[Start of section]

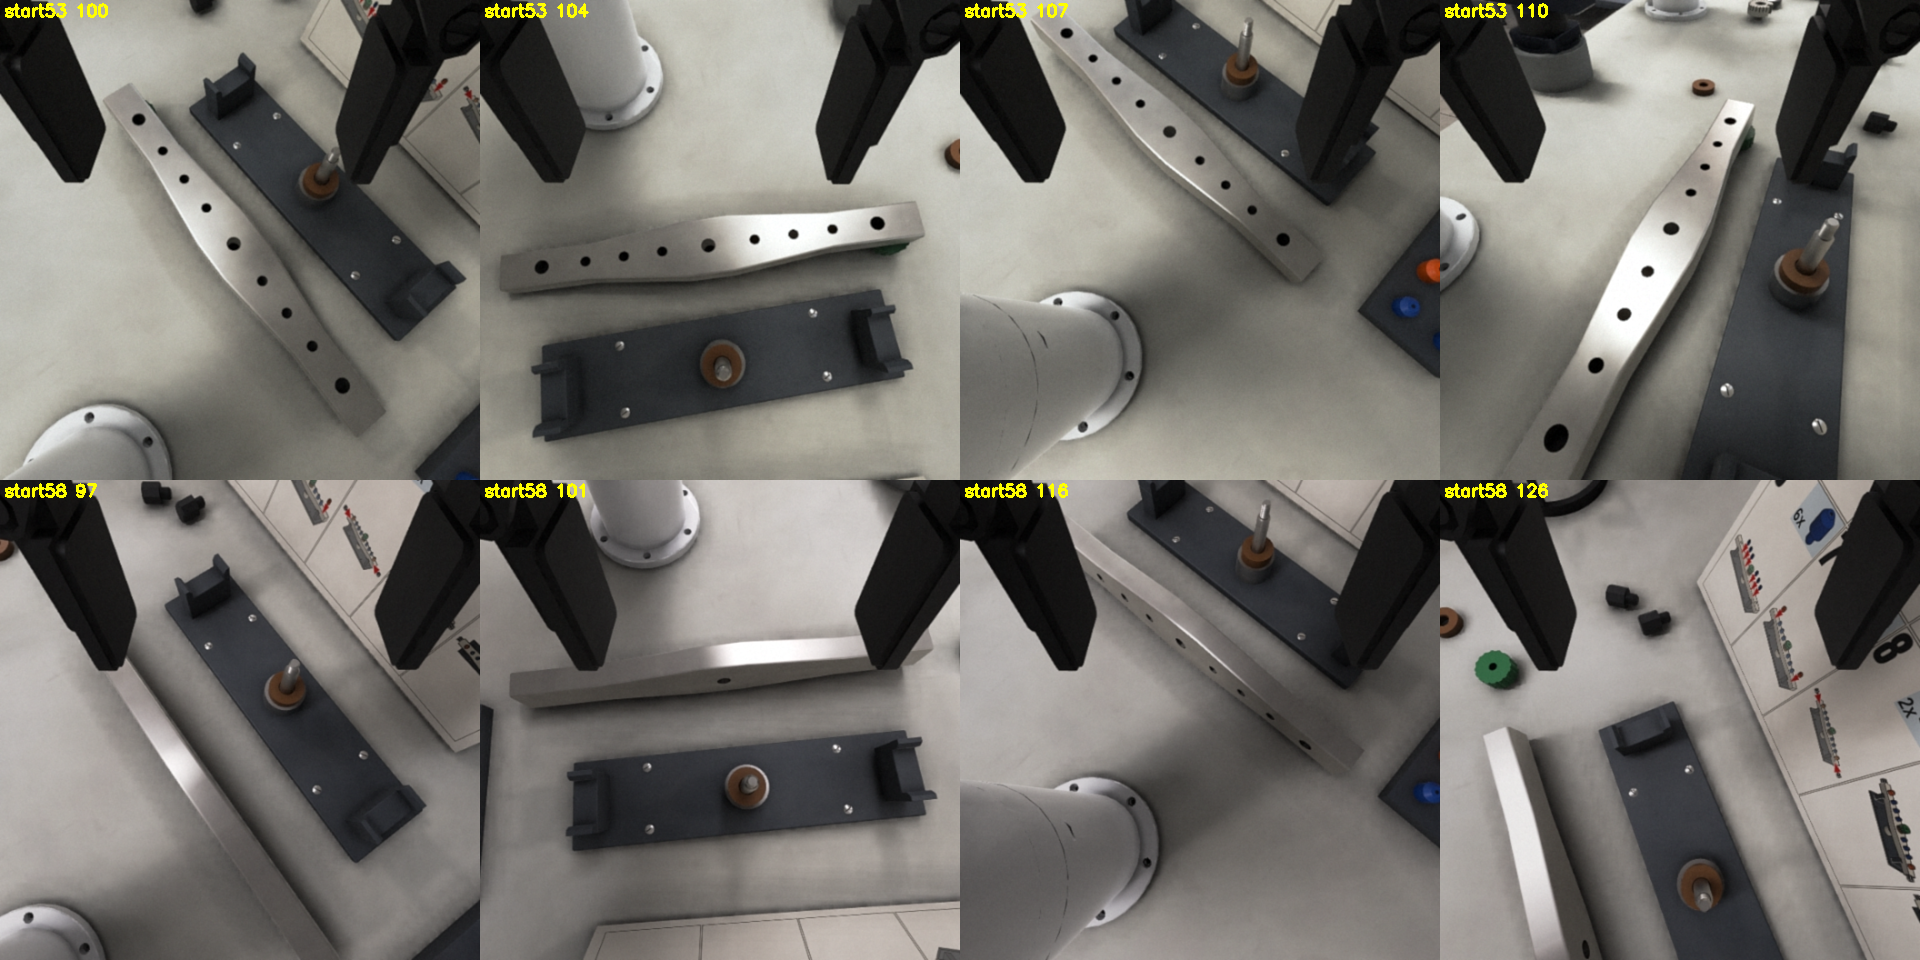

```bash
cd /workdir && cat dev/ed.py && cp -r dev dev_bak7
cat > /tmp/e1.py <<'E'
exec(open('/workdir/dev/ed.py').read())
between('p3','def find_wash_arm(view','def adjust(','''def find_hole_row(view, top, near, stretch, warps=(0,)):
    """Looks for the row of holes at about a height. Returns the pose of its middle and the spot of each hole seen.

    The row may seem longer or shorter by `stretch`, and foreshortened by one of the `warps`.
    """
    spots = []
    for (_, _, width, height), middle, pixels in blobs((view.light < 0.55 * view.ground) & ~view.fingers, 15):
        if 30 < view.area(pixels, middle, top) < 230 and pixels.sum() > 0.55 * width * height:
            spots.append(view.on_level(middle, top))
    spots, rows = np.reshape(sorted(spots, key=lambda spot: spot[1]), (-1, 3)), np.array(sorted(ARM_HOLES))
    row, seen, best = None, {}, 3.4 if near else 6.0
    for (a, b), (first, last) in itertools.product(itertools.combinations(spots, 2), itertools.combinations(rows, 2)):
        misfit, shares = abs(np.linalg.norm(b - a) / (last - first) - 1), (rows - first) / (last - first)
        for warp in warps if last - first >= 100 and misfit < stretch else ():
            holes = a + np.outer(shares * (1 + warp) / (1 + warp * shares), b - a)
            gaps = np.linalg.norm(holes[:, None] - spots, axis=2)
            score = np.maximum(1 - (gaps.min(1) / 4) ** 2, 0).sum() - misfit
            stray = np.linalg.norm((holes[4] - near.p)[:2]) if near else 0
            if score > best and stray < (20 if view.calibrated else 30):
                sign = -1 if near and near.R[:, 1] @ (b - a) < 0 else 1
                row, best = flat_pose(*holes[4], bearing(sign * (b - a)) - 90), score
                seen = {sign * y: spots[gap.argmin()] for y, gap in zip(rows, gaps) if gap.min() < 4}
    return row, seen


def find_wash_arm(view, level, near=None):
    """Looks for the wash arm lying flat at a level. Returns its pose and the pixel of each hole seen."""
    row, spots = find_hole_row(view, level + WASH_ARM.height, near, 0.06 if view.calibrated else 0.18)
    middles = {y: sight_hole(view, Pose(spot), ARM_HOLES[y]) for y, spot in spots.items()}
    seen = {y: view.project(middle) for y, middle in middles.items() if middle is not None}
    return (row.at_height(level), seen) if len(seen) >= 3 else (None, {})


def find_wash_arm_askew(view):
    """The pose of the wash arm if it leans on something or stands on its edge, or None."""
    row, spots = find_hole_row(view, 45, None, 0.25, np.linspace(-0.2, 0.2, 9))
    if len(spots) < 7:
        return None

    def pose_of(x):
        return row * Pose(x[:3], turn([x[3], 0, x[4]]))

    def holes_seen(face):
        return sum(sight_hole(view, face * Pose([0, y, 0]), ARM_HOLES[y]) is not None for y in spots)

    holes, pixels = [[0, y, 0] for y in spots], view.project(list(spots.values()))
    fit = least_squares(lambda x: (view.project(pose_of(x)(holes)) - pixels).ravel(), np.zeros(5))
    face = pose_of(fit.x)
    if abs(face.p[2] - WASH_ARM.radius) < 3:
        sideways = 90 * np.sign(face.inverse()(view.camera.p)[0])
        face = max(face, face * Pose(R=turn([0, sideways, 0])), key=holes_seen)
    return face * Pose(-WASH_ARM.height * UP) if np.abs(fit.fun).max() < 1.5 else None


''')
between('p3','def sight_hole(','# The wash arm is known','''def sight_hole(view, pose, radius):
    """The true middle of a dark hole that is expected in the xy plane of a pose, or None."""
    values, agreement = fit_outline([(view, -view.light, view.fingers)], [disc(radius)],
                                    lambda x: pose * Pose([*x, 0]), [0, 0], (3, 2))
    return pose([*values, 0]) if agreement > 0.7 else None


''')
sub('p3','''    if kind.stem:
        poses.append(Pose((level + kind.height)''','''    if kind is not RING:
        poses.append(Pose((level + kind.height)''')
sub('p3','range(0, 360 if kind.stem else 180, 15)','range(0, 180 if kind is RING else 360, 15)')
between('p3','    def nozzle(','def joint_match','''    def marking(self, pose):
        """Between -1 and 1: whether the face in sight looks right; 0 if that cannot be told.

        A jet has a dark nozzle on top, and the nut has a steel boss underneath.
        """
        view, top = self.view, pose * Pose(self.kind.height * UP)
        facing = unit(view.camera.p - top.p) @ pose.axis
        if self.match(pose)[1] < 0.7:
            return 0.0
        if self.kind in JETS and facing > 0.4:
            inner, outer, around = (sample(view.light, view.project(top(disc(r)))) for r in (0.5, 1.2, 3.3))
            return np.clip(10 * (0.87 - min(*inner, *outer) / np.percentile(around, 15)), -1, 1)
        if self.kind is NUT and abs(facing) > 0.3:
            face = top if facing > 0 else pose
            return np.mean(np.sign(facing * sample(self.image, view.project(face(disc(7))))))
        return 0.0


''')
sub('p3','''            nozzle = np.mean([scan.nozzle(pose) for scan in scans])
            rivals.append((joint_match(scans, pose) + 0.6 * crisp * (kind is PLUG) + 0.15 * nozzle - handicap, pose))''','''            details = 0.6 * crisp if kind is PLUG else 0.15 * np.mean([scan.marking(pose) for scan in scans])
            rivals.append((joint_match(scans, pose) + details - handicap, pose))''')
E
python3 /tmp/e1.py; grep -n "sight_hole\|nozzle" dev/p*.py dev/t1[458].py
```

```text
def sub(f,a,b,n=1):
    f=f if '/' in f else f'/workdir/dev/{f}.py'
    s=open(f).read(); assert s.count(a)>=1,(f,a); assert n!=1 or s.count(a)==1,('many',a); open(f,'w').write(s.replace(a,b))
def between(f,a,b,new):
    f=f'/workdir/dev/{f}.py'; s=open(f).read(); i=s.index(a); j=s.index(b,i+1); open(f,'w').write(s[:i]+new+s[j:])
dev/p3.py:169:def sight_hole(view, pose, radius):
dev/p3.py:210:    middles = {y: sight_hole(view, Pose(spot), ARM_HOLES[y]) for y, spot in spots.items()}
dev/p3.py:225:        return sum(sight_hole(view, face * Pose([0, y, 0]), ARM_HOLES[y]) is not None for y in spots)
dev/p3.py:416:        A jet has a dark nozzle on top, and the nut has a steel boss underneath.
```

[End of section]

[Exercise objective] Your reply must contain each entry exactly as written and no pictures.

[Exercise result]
```bash
cd /workdir && cat dev/ed.py && cp -r dev dev_bak7
cat > /tmp/e1.py <<'E'
exec(open('/workdir/dev/ed.py').read())
between('p3','def find_wash_arm(view','def adjust(','''def find_hole_row(view, top, near, stretch, warps=(0,)):
    """Looks for the row of holes at about a height. Returns the pose of its middle and the spot of each hole seen.

    The row may seem longer or shorter by `stretch`, and foreshortened by one of the `warps`.
    """
    spots = []
    for (_, _, width, height), middle, pixels in blobs((view.light < 0.55 * view.ground) & ~view.fingers, 15):
        if 30 < view.area(pixels, middle, top) < 230 and pixels.sum() > 0.55 * width * height:
            spots.append(view.on_level(middle, top))
    spots, rows = np.reshape(sorted(spots, key=lambda spot: spot[1]), (-1, 3)), np.array(sorted(ARM_HOLES))
    row, seen, best = None, {}, 3.4 if near else 6.0
    for (a, b), (first, last) in itertools.product(itertools.combinations(spots, 2), itertools.combinations(rows, 2)):
        misfit, shares = abs(np.linalg.norm(b - a) / (last - first) - 1), (rows - first) / (last - first)
        for warp in warps if last - first >= 100 and misfit < stretch else ():
            holes = a + np.outer(shares * (1 + warp) / (1 + warp * shares), b - a)
            gaps = np.linalg.norm(holes[:, None] - spots, axis=2)
            score = np.maximum(1 - (gaps.min(1) / 4) ** 2, 0).sum() - misfit
            stray = np.linalg.norm((holes[4] - near.p)[:2]) if near else 0
            if score > best and stray < (20 if view.calibrated else 30):
                sign = -1 if near and near.R[:, 1] @ (b - a) < 0 else 1
                row, best = flat_pose(*holes[4], bearing(sign * (b - a)) - 90), score
                seen = {sign * y: spots[gap.argmin()] for y, gap in zip(rows, gaps) if gap.min() < 4}
    return row, seen


def find_wash_arm(view, level, near=None):
    """Looks for the wash arm lying flat at a level. Returns its pose and the pixel of each hole seen."""
    row, spots = find_hole_row(view, level + WASH_ARM.height, near, 0.06 if view.calibrated else 0.18)
    middles = {y: sight_hole(view, Pose(spot), ARM_HOLES[y]) for y, spot in spots.items()}
    seen = {y: view.project(middle) for y, middle in middles.items() if middle is not None}
    return (row.at_height(level), seen) if len(seen) >= 3 else (None, {})


def find_wash_arm_askew(view):
    """The pose of the wash arm if it leans on something or stands on its edge, or None."""
    row, spots = find_hole_row(view, 45, None, 0.25, np.linspace(-0.2, 0.2, 9))
    if len(spots) < 7:
        return None

    def pose_of(x):
        return row * Pose(x[:3], turn([x[3], 0, x[4]]))

    def holes_seen(face):
        return sum(sight_hole(view, face * Pose([0, y, 0]), ARM_HOLES[y]) is not None for y in spots)

    holes, pixels = [[0, y, 0] for y in spots], view.project(list(spots.values()))
    fit = least_squares(lambda x: (view.project(pose_of(x)(holes)) - pixels).ravel(), np.zeros(5))
    face = pose_of(fit.x)
    if abs(face.p[2] - WASH_ARM.radius) < 3:
        sideways = 90 * np.sign(face.inverse()(view.camera.p)[0])
        face = max(face, face * Pose(R=turn([0, sideways, 0])), key=holes_seen)
    return face * Pose(-WASH_ARM.height * UP) if np.abs(fit.fun).max() < 1.5 else None


''')
between('p3','def sight_hole(','# The wash arm is known','''def sight_hole(view, pose, radius):
    """The true middle of a dark hole that is expected in the xy plane of a pose, or None."""
    values, agreement = fit_outline([(view, -view.light, view.fingers)], [disc(radius)],
                                    lambda x: pose * Pose([*x, 0]), [0, 0], (3, 2))
    return pose([*values, 0]) if agreement > 0.7 else None


''')
sub('p3','''    if kind.stem:
        poses.append(Pose((level + kind.height)''','''    if kind is not RING:
        poses.append(Pose((level + kind.height)''')
sub('p3','range(0, 360 if kind.stem else 180, 15)','range(0, 180 if kind is RING else 360, 15)')
between('p3','    def nozzle(','def joint_match','''    def marking(self, pose):
        """Between -1 and 1: whether the face in sight looks right; 0 if that cannot be told.

        A jet has a dark nozzle on top, and the nut has a steel boss underneath.
        """
        view, top = self.view, pose * Pose(self.kind.height * UP)
        facing = unit(view.camera.p - top.p) @ pose.axis
        if self.match(pose)[1] < 0.7:
            return 0.0
        if self.kind in JETS and facing > 0.4:
            inner, outer, around = (sample(view.light, view.project(top(disc(r)))) for r in (0.5, 1.2, 3.3))
            return np.clip(10 * (0.87 - min(*inner, *outer) / np.percentile(around, 15)), -1, 1)
        if self.kind is NUT and abs(facing) > 0.3:
            face = top if facing > 0 else pose
            return np.mean(np.sign(facing * sample(self.image, view.project(face(disc(7))))))
        return 0.0


''')
sub('p3','''            nozzle = np.mean([scan.nozzle(pose) for scan in scans])
            rivals.append((joint_match(scans, pose) + 0.6 * crisp * (kind is PLUG) + 0.15 * nozzle - handicap, pose))''','''            details = 0.6 * crisp if kind is PLUG else 0.15 * np.mean([scan.marking(pose) for scan in scans])
            rivals.append((joint_match(scans, pose) + details - handicap, pose))''')
E
python3 /tmp/e1.py; grep -n "sight_hole\|nozzle" dev/p*.py dev/t1[458].py
```

```text
def sub(f,a,b,n=1):
    f=f if '/' in f else f'/workdir/dev/{f}.py'
    s=open(f).read(); assert s.count(a)>=1,(f,a); assert n!=1 or s.count(a)==1,('many',a); open(f,'w').write(s.replace(a,b))
def between(f,a,b,new):
    f=f'/workdir/dev/{f}.py'; s=open(f).read(); i=s.index(a); j=s.index(b,i+1); open(f,'w').write(s[:i]+new+s[j:])
dev/p3.py:169:def sight_hole(view, pose, radius):
dev/p3.py:210:    middles = {y: sight_hole(view, Pose(spot), ARM_HOLES[y]) for y, spot in spots.items()}
dev/p3.py:225:        return sum(sight_hole(view, face * Pose([0, y, 0]), ARM_HOLES[y]) is not None for y in spots)
dev/p3.py:416:        A jet has a dark nozzle on top, and the nut has a steel boss underneath.
```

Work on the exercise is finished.